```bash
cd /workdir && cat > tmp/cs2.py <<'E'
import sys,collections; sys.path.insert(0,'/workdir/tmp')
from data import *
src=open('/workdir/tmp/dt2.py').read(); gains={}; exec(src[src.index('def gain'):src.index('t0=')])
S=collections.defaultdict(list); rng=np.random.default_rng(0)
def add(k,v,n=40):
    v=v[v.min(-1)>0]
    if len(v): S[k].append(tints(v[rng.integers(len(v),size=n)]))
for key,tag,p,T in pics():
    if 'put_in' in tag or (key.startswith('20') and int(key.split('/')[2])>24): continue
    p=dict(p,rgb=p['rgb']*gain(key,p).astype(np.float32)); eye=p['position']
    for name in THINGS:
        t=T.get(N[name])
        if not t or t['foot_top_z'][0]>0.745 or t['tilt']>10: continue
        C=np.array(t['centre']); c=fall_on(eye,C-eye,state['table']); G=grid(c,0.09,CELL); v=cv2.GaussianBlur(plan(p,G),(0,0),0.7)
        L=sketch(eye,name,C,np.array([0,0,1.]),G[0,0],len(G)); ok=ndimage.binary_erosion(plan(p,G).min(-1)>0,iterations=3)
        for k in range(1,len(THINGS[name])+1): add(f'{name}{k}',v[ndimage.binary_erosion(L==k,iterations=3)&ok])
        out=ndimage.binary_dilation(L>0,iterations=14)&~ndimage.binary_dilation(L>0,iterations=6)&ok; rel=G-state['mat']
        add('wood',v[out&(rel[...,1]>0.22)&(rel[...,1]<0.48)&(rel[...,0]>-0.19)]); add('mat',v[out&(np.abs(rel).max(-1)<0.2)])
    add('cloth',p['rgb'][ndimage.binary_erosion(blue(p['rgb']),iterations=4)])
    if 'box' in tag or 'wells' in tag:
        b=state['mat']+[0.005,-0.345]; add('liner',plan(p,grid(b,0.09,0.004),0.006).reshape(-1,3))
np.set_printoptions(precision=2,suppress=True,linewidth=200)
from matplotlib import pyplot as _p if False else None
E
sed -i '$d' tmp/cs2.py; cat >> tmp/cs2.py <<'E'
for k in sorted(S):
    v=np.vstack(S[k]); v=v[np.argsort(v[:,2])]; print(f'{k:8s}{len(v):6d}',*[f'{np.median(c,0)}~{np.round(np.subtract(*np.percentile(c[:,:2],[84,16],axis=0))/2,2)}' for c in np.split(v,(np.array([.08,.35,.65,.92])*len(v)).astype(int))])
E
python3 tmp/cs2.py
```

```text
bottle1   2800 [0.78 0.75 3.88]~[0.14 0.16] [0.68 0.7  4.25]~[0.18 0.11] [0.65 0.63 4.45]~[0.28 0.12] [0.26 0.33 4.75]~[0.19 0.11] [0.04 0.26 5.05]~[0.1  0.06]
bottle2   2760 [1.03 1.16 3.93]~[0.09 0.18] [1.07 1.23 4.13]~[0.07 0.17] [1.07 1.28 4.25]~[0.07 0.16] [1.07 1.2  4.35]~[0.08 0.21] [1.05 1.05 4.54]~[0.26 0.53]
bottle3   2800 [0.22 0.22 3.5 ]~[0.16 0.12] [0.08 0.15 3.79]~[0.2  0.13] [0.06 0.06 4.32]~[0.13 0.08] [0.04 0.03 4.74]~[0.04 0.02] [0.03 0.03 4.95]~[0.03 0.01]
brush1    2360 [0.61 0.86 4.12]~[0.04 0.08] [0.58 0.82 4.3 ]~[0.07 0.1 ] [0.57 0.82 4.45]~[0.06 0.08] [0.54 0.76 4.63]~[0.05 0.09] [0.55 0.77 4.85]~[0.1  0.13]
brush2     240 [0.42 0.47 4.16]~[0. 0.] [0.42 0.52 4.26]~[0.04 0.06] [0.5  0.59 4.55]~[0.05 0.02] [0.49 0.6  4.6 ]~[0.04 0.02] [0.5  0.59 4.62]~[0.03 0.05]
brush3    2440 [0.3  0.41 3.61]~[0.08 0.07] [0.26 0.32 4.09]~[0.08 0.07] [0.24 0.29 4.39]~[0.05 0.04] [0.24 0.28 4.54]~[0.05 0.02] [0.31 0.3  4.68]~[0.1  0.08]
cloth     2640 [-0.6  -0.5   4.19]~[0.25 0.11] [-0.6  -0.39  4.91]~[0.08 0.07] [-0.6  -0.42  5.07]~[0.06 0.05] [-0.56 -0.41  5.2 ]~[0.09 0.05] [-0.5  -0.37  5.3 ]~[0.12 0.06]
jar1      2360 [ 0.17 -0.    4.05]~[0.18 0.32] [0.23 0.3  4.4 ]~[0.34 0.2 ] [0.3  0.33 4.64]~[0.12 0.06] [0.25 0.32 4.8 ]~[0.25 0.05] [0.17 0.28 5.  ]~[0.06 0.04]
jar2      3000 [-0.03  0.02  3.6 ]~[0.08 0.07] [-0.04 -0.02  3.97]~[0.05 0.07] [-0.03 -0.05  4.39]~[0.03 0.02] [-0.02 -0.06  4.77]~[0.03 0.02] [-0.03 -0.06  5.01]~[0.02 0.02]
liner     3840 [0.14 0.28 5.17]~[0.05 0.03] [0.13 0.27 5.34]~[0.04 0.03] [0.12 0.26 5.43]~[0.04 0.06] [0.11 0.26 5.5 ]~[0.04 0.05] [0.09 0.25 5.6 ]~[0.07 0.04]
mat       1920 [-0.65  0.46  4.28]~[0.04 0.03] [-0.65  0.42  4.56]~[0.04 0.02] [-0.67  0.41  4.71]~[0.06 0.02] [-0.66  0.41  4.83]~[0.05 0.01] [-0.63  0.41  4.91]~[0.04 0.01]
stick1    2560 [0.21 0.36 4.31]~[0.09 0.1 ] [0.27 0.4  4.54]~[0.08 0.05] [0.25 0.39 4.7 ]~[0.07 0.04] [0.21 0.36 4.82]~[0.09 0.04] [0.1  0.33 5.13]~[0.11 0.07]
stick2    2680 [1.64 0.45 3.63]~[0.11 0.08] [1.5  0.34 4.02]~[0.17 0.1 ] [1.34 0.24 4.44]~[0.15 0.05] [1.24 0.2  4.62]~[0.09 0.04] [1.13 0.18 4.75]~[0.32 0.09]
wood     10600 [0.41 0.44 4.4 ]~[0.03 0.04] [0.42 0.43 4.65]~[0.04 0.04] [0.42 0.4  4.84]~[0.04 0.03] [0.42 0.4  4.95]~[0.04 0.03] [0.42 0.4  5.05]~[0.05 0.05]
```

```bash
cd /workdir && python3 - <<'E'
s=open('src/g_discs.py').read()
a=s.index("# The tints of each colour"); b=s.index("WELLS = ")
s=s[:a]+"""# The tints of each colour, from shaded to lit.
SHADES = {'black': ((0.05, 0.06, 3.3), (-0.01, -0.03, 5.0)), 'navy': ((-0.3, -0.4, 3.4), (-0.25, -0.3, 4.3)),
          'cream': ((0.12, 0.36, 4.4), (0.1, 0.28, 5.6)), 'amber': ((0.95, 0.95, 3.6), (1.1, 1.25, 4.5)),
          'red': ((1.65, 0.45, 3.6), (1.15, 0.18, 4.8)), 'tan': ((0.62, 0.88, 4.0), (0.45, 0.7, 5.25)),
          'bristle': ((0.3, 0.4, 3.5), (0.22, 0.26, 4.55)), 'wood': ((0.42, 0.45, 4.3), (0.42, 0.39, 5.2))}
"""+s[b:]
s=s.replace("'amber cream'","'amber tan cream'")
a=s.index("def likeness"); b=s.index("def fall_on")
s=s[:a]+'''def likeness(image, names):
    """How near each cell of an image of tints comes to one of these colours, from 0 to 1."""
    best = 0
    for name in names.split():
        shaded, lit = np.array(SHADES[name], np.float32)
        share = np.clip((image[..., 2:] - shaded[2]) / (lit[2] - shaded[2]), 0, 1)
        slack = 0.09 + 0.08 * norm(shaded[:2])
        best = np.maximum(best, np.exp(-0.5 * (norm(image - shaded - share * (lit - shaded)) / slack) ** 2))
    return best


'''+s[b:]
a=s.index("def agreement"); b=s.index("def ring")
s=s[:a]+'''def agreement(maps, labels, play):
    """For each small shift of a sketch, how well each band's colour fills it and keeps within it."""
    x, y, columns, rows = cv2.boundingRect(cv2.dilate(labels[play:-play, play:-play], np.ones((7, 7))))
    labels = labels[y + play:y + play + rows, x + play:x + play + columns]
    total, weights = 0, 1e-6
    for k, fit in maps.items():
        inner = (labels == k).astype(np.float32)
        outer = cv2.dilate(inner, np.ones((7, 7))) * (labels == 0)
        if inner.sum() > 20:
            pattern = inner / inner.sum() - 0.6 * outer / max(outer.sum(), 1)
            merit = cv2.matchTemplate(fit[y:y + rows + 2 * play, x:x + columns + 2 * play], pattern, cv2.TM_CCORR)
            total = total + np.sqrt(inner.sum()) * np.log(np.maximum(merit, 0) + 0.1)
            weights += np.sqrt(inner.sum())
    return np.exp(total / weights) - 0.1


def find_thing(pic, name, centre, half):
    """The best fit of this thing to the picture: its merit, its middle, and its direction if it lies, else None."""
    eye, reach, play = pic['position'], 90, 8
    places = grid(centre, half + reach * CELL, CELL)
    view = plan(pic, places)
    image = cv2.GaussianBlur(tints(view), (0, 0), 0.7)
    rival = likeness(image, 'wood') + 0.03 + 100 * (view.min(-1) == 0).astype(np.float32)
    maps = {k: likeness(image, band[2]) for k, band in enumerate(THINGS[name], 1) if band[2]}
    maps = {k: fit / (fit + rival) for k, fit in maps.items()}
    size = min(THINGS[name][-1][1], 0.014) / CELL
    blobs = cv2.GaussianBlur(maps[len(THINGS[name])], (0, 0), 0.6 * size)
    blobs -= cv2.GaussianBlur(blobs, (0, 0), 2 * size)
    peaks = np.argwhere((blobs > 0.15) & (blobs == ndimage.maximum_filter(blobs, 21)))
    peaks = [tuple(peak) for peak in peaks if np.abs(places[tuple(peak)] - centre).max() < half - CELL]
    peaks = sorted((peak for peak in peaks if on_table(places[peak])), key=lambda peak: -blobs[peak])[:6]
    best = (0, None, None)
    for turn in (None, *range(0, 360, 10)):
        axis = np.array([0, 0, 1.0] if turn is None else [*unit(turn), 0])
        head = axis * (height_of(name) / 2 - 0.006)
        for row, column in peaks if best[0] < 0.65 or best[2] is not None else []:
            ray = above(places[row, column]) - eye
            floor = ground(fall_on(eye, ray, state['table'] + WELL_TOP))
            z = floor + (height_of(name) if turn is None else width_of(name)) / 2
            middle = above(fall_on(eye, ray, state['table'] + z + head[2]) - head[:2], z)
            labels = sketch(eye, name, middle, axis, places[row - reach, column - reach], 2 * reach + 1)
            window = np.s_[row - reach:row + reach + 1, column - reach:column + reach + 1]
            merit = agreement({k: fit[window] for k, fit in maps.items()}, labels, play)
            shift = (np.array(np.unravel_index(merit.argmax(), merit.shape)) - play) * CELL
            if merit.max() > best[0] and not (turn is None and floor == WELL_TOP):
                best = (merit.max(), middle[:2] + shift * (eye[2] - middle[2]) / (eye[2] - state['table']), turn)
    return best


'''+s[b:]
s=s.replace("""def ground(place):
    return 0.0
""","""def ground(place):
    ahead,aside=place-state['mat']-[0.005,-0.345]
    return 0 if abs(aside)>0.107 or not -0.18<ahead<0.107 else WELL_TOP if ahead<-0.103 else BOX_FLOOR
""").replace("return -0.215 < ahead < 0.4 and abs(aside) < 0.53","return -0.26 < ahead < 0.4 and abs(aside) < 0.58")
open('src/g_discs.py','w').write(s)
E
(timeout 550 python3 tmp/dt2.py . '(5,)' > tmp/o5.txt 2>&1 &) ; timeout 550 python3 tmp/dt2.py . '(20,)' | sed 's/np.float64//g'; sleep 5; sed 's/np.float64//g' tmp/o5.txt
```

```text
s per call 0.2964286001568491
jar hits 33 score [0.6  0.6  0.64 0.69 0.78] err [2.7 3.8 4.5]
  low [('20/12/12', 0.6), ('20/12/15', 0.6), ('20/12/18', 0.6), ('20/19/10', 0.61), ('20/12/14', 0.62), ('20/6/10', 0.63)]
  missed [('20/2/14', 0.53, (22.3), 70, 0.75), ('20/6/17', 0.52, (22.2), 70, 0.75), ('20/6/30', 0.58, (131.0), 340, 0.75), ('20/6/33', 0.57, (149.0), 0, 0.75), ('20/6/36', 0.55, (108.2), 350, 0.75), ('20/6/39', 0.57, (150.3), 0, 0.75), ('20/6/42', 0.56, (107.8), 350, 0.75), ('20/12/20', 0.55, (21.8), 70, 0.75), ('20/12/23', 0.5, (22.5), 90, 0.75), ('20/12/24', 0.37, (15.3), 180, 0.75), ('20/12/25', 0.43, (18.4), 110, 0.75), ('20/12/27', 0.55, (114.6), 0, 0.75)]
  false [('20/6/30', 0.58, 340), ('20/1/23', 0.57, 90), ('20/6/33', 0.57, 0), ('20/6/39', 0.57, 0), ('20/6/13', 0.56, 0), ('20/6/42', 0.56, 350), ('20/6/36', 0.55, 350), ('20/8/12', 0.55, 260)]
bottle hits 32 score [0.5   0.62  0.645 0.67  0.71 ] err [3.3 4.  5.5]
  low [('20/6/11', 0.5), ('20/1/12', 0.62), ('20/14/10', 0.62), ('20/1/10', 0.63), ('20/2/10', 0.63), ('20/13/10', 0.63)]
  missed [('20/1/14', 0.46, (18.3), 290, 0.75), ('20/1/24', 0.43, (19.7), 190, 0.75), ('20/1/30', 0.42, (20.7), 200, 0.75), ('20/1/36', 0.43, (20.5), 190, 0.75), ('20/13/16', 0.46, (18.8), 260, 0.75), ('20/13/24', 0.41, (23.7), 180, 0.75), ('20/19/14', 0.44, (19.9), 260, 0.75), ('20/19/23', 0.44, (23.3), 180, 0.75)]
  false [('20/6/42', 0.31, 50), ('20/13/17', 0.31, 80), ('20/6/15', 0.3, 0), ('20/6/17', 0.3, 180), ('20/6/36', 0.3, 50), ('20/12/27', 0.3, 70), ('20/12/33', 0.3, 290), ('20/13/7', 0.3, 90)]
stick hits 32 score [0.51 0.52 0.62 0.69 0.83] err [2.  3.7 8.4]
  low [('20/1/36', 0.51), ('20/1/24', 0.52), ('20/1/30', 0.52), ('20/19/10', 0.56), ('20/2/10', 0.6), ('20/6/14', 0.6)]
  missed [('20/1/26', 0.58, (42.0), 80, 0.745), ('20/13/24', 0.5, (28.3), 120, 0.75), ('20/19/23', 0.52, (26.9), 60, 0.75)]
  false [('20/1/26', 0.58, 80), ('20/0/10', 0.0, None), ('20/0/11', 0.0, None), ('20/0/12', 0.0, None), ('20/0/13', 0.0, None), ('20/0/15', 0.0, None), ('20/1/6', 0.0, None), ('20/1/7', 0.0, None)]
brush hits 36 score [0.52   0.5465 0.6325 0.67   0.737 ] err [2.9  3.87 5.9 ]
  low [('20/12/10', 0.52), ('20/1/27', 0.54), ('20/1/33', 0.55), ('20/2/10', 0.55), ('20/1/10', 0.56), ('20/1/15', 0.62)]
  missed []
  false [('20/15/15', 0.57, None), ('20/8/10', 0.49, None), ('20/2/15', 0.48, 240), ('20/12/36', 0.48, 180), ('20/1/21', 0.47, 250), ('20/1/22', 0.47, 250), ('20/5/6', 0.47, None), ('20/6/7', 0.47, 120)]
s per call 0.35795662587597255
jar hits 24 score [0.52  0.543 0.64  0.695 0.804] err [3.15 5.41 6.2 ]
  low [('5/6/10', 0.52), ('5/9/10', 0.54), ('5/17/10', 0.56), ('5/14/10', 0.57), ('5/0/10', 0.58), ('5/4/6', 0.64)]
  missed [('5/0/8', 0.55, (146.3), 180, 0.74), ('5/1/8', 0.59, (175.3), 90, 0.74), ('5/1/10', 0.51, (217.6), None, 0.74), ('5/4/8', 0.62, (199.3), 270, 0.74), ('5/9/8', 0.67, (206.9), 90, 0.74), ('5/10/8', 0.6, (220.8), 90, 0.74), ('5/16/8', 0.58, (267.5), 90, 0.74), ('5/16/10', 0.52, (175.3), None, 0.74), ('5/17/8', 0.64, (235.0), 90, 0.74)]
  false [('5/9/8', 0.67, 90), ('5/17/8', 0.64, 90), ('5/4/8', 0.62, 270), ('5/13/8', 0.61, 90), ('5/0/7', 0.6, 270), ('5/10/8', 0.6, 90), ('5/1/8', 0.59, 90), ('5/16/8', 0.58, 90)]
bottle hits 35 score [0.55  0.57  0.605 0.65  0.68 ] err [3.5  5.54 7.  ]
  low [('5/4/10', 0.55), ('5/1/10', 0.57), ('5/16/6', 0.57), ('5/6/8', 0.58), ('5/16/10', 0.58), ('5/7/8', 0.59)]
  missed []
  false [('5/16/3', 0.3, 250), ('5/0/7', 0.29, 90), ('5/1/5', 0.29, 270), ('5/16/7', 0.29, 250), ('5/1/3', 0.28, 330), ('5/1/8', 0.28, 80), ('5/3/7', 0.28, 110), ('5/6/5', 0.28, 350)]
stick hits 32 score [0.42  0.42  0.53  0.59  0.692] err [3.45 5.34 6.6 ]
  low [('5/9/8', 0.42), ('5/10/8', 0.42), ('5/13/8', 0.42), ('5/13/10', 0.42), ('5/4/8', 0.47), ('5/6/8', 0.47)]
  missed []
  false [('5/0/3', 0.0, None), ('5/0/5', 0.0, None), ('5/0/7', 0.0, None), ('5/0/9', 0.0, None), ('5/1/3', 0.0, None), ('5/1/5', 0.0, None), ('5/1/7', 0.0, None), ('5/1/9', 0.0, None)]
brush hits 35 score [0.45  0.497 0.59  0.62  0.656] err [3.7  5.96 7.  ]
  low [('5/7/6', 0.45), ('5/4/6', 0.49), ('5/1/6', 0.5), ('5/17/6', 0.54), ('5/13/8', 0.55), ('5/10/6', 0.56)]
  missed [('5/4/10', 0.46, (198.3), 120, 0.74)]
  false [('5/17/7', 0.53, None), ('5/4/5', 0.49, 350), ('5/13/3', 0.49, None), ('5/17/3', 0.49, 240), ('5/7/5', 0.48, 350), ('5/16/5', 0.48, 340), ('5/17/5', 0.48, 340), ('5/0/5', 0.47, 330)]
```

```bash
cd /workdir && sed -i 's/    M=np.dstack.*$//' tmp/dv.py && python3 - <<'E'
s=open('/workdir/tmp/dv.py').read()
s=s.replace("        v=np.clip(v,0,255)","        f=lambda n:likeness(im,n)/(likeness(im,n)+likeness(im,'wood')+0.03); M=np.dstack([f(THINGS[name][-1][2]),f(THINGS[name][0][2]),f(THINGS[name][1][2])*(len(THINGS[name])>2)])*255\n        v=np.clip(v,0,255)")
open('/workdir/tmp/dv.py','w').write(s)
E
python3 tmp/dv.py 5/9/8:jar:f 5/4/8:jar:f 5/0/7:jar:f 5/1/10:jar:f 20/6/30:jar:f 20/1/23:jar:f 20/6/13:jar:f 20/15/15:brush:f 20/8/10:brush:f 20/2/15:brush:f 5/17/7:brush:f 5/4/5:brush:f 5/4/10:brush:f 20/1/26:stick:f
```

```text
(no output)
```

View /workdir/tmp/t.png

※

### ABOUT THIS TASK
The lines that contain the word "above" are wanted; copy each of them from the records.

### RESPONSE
            ray = above(places[row, column]) - eye
            middle = above(fall_on(eye, ray, state['table'] + z + head[2]) - head[:2], z)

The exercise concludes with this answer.